I so very much appreciate
I so very much appreciate all these descriptive, kind hearted comments that I have seen after reading this article. I'm so used to seeing angry, mean spirited, and incredibly mindless and poorly punctuated responses when viewing videos on YouTube about this subject. It's good to know that intelligent people like yourselves DO actually exist.
So thank you!
meat is fine and this author is a zelot
some people cannot even eat grain, it is poison to some
science tells us that we need meat as well as vegs, but definately less meat
we need science and rational thinking not fiction authors telling us what and how to eat
ask chet atkins, country western singer turns diet guru, eat barbecue and you'll cure your diabetes...
...something like that, huh?
On Absolutism...
JSF ends this interview by explaining how absolutism can deter progress. The example he gives is about Environmentalism, saying it's absurd to try and force someone to declare that they "are" or "aren't" an environmentalist.

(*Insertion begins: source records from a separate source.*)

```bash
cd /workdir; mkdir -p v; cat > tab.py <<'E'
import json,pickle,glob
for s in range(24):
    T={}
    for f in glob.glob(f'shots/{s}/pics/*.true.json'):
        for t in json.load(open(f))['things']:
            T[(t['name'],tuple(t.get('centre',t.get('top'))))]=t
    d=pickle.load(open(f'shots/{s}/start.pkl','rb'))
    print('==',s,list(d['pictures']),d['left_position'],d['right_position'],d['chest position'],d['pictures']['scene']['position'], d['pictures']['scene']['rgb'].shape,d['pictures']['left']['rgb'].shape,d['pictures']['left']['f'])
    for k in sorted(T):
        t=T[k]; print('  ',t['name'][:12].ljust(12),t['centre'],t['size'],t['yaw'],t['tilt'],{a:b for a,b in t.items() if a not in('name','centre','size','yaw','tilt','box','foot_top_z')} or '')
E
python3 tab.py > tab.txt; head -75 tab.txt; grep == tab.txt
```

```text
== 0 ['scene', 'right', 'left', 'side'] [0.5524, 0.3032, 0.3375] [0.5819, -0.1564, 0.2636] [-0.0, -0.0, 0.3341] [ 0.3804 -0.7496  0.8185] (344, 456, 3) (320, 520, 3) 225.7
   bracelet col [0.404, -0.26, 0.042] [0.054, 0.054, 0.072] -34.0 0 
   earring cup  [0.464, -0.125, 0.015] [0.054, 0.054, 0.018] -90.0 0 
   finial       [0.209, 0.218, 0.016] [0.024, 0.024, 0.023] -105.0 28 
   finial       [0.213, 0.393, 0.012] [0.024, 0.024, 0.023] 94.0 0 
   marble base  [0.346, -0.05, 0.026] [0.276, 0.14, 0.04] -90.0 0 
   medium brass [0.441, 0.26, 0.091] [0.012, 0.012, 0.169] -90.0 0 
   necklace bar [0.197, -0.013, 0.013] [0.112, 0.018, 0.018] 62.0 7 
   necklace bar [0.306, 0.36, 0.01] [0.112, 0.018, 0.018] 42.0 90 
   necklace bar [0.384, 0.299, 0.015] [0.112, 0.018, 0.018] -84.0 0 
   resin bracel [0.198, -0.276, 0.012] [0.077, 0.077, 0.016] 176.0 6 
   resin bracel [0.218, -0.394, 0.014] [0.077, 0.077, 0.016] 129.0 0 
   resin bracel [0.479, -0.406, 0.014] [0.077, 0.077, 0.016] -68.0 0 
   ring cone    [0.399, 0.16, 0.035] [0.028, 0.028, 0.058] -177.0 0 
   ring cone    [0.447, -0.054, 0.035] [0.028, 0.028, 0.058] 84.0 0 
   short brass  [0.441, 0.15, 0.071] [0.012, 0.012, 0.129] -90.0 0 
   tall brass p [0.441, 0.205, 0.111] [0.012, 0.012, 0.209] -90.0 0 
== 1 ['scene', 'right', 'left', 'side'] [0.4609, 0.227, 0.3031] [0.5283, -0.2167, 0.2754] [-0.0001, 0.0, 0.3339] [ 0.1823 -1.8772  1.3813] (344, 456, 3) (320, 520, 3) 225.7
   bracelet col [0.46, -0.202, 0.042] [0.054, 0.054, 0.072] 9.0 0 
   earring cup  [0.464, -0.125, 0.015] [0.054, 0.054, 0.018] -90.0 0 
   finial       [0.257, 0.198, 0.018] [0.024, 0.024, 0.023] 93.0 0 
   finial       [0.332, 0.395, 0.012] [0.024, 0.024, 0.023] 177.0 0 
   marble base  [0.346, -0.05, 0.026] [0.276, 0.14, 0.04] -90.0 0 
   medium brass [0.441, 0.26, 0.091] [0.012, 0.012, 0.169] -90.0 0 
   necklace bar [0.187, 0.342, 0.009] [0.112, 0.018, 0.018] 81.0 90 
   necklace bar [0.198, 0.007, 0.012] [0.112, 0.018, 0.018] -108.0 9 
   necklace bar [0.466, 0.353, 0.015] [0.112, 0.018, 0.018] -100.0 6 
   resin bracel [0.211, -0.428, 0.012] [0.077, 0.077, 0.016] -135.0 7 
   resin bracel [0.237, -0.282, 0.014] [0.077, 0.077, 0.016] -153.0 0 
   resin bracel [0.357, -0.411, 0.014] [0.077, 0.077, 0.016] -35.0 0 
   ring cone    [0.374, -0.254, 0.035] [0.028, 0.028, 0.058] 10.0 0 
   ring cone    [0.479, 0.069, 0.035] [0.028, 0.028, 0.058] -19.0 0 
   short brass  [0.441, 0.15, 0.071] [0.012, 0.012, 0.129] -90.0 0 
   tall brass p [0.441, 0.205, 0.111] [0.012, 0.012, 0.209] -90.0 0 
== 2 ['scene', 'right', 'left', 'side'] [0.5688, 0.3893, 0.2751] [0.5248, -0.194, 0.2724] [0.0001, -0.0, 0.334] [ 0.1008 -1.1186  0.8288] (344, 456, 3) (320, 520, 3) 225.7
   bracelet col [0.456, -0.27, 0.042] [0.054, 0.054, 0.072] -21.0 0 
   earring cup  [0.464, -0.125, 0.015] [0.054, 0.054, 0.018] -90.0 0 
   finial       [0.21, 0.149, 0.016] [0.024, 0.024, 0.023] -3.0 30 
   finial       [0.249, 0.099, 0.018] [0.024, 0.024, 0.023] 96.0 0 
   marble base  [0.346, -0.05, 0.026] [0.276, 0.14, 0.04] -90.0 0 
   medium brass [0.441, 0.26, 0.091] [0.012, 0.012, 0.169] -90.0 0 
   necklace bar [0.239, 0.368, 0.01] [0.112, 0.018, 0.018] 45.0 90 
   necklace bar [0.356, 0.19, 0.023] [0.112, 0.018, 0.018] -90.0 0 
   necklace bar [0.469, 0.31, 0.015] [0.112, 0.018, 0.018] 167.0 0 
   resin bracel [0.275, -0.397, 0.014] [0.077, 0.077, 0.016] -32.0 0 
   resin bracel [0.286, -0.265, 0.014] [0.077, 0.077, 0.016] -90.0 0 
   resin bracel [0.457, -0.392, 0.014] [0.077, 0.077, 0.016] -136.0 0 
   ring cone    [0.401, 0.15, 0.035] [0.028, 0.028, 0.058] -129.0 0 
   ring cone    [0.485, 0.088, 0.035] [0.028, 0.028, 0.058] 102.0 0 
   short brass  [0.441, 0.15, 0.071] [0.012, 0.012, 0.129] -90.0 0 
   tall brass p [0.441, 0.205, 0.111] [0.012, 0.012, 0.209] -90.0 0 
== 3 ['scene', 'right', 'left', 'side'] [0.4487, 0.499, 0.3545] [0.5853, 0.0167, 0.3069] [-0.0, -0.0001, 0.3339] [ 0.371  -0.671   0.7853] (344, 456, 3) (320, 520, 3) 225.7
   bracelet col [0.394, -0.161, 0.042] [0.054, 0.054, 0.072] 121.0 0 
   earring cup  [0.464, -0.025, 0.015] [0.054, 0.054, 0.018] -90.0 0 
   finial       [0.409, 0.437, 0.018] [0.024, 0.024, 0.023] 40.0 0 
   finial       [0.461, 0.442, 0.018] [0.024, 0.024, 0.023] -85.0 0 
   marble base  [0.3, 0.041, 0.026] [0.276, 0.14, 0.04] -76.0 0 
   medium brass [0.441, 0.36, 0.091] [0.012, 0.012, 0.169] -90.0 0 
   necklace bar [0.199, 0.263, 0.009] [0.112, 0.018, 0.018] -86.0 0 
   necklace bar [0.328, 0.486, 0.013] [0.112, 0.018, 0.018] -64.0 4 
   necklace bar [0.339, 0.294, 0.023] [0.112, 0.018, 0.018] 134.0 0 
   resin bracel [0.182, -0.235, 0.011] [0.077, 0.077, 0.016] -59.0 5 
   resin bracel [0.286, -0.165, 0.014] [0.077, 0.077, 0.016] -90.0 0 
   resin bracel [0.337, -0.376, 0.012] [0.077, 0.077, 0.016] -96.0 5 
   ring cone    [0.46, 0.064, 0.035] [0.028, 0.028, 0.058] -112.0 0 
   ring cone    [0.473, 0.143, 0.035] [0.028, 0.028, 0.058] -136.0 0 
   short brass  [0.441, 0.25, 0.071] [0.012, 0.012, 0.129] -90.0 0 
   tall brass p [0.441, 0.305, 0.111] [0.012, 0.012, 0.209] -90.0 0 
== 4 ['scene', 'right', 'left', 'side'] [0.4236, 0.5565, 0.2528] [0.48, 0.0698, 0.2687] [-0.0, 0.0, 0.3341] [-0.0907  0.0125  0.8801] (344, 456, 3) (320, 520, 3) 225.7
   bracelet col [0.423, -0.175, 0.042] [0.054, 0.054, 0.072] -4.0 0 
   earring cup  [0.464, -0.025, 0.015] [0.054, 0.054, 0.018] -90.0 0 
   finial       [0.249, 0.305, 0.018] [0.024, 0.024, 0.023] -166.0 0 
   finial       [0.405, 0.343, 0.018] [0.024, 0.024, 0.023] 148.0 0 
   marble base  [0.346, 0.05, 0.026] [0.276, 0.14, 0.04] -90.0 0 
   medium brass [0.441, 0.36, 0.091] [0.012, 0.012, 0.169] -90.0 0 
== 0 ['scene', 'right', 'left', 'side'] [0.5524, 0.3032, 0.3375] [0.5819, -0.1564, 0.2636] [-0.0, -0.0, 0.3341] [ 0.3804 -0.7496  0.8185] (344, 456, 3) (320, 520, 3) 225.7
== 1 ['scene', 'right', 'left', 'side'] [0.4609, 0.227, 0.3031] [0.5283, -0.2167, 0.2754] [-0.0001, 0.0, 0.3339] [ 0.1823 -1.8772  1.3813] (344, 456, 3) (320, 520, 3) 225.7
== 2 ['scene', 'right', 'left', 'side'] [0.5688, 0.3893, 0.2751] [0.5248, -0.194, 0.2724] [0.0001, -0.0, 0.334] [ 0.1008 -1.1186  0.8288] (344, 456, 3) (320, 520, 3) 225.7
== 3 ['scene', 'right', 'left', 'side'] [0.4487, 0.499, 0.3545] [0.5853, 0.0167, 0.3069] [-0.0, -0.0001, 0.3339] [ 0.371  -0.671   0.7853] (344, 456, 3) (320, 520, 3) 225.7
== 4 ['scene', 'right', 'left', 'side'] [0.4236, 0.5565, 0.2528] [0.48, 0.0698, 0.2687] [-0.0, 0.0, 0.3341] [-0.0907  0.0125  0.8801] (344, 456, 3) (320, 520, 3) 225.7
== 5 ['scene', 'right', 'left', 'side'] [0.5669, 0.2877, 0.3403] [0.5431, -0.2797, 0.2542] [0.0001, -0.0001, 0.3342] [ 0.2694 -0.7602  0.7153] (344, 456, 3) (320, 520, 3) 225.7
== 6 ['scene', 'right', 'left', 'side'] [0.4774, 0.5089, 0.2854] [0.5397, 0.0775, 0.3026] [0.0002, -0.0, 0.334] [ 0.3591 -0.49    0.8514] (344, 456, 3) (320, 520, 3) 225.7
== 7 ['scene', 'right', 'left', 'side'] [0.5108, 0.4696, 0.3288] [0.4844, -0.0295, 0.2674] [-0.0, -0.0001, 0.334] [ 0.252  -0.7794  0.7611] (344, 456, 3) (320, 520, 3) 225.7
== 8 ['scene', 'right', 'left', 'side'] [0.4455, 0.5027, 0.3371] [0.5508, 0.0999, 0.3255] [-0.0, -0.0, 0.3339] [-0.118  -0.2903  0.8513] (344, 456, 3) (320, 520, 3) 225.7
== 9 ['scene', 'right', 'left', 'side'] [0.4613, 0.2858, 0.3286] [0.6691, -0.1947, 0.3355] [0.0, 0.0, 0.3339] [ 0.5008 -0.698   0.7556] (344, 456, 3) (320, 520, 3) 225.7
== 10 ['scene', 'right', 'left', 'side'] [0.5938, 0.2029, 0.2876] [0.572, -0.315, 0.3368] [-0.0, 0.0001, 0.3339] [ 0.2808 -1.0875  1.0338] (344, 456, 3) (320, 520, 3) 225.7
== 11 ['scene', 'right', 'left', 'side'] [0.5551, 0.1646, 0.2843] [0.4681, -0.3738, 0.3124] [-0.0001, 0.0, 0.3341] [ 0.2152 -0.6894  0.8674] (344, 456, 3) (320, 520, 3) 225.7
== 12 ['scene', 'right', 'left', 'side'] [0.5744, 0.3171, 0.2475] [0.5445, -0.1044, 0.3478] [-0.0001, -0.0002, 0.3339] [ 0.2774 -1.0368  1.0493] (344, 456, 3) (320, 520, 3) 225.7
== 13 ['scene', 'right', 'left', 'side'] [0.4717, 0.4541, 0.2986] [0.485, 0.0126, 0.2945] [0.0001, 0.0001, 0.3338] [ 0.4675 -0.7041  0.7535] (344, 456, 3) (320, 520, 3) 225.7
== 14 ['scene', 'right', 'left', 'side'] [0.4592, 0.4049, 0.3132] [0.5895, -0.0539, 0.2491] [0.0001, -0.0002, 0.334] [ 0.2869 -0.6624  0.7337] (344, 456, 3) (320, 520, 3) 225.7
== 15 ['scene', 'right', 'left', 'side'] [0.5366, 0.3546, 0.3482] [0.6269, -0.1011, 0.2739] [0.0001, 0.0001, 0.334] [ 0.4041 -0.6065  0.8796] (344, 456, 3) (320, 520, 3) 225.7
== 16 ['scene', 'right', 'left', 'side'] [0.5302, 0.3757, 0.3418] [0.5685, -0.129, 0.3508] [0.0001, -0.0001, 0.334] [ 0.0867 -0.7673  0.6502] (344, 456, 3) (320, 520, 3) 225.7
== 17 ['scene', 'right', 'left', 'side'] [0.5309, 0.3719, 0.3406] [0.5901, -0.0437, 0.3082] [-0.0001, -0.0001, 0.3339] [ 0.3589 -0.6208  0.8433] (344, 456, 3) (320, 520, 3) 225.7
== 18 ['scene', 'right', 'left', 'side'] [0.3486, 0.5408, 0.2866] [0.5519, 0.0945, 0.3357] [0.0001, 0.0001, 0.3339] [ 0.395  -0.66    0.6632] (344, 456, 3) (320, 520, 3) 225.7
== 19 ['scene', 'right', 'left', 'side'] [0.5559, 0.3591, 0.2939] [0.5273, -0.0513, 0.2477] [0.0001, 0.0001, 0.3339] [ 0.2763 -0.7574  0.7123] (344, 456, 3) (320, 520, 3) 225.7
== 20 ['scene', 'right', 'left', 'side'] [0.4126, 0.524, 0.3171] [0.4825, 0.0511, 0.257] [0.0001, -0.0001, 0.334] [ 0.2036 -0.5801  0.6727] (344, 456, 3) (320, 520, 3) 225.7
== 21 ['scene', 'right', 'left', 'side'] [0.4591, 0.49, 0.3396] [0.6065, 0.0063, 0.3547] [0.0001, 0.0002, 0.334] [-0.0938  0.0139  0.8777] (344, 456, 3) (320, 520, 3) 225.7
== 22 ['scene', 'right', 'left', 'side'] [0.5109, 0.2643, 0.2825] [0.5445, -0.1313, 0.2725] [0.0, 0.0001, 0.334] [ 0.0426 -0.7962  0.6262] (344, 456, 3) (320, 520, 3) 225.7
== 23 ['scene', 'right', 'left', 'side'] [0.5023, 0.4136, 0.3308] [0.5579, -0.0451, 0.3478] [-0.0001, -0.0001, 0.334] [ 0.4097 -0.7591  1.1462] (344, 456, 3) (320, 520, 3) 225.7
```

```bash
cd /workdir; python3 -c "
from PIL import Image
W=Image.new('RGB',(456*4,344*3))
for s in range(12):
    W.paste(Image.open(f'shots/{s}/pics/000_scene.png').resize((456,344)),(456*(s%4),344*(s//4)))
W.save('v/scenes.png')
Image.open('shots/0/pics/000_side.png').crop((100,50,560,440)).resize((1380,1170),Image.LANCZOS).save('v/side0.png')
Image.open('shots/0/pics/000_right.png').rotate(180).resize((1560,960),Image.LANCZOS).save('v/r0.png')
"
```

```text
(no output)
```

The difference with the animal issue, however, is that unlike lightbulbs and cars, animals are sentient beings who are capable of feeling and suffering. Therefore, the question is more morally compelling -- akin to being "for" or "against" genocide, for example.
In many cases, absolutism makes absolute sense. I am ALWAYS against child rape, for example. I suspect most people are. Likewise, I am ALWAYS against harming and killing animals when there is no need to do so and especially in our country where alternative, compassionate choices are readily available.
From a Natural Man
I just looked in the mirror and it turns out I have the canine teeth of a carnivore and the close-set eyes of a predator. I'm guessing Mr. Foer does as well. These subtle and not-so subtle inferences that eating meat is somehow evil are wrong on so many levels. If you consider a lion killing and eating a zebra as evil then, I suppose, you can keep that opinion, but you are horribly wrong.
We have programmed into our brain stems to eat meat, that is a fact. Vegetarians are living an aberrant lifestyle, which is fine. They should not, however, be judgmental towards those of us who live the life of a natural human being.
I do realize that we are packing way too many members of our species onto this planet, and all of us might benefit from a less "planet damaging" lifestyle, but that is not the issue that is being discussed here. I am certain, though, that Nature will, at some point in the future, deal with the problem of there being too many Homo Sapiens.